Saiba mais sobre a ciatalgia
Dado científico
17%
Variação anatômica do nervo ciático
Aproximadamente 17% das pessoas apresentam ramos do nervo ciático perfurando as fibras musculares do piriforme, elevando o risco de pinçamento mecânico.
Exame diagnóstico
Manobras físicas e ressonância
Testes provocativos como a manobra de FAIR associados à ressonância magnética da pelve e coluna confirmam o ponto exato da compressão.
Quando procurar ajuda
Fraqueza motora no pé ou perna
Dificuldade para apoiar o calcanhar ou elevar a ponta do pé indica sofrimento axonal grave do nervo ciático e requer consulta médica urgente.
Quais hábitos cotidianos e desequilíbrios biomecânicos causam o encurtamento do piriforme?
O espasmo muscular do piriforme costuma decorrer de padrões posturais inadequados ou de sobrecarga física repetitiva. O hábito de sentar sobre a carteira no bolso traseiro da calça, comum entre homens, cria uma assimetria na bacia que comprime diretamente o músculo contra o nervo ciático por horas consecutivas.
Além dos fatores posturais, o diagnóstico diferencial realizado pelo especialista avalia outras fontes potenciais de dor glútea e ciatalgia:
- Hérnia de disco lombar (comprimindo as raízes nervosas L4, L5 ou S1)
- Estenose do canal vertebral lombar em pacientes acima de 50 anos
- Sacroileíte (inflamação na articulação entre o sacro e o osso ilíaco)
- Bursite trocantérica e tendinopatia dos glúteos médio e mínimo
- Sobrecarga excêntrica do quadril em corredores e praticantes de ciclismo

Quando a dor ciática exige consulta com ortopedista ou atendimento imediato no pronto-socorro?
Dores glúteas recorrentes que não cedem com repouso e alongamentos leves após 1 a 2 semanas demandam consulta com um ortopedista ou neurologista para realização de testes físicos específicos e indicação de fisioterapia motora direcionada.
Entretanto, compressões nervosas severas podem comprometer as funções motoras e autonômicas.
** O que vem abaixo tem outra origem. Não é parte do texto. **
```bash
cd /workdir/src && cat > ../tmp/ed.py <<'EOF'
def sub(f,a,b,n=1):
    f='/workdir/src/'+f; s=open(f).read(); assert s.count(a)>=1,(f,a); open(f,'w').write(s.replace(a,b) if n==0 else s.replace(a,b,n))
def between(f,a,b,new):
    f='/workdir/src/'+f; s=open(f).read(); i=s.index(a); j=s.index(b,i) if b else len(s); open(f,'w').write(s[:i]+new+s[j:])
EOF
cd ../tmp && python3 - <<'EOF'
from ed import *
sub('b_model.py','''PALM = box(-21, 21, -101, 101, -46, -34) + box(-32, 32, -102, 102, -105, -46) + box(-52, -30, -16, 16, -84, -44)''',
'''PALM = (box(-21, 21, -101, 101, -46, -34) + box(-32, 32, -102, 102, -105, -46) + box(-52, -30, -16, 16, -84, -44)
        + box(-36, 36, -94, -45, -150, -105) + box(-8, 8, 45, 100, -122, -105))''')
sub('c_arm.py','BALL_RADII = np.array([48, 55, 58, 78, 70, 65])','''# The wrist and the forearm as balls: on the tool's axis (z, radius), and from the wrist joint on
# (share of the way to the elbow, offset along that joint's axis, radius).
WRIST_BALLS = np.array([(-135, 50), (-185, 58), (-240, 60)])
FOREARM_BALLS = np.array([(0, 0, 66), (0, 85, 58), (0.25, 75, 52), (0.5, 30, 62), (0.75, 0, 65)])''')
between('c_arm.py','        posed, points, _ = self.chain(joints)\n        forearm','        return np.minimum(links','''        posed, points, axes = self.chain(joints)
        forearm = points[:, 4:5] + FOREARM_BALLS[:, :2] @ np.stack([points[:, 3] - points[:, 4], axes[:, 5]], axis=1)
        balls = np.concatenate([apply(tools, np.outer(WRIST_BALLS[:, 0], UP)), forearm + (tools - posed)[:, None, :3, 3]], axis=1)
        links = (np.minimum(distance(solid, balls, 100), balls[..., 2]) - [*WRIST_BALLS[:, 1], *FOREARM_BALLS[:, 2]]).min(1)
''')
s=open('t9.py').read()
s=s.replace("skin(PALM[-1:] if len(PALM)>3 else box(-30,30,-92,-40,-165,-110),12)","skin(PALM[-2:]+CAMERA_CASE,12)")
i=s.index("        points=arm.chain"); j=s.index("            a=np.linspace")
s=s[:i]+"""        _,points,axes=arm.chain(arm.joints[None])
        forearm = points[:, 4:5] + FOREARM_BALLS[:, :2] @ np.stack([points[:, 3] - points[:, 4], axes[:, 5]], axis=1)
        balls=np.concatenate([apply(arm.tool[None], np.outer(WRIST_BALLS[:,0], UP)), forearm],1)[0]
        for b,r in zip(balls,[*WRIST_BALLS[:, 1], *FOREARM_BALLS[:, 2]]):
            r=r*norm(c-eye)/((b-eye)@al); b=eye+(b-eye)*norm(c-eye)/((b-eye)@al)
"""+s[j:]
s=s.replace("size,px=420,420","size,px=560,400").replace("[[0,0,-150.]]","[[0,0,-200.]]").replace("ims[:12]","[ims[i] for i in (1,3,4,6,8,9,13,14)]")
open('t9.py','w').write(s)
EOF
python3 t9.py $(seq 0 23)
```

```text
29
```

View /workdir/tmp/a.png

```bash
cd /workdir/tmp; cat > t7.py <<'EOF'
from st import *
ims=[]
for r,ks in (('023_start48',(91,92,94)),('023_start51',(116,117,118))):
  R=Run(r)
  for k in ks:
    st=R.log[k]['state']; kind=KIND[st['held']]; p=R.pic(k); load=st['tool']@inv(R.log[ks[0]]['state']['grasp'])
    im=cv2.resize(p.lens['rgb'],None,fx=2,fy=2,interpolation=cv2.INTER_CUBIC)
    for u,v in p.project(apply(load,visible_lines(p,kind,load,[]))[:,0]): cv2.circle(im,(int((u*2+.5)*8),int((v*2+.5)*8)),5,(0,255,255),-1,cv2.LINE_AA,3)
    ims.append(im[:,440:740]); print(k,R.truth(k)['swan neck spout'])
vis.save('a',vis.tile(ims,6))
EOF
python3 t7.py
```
Deve-se acionar o SAMU (192) ou procurar atendimento médico de emergência imediatamente caso a dor venha acompanhada dos seguintes sinais de alarme neurológico:
- Perda súbita de força no pé ou tornozelo, tornando impossível andar sobre os calcanhares (pé caído)
- Perda de sensibilidade na região genital, ânus e face interna das coxas (anestesia em sela)
- Incontinência urinária ou fecal súbita, ou retenção involuntária de urina
- Dor intolerável e incapacitante de início repentino que não alivia em nenhuma posição deitada
- Fraqueza progressiva em ambas as pernas com perda do equilíbrio para ficar de pé
Durante a consulta, relate detalhadamente quais movimentos pioram o desconforto e se você costuma passar longos períodos sentado para que o médico oriente o plano de reabilitação muscular mais assertivo.
Este conteúdo tem caráter exclusivamente informativo e não substitui a avaliação, o diagnóstico ou o acompanhamento individualizado realizado por um profissional de saúde qualificado.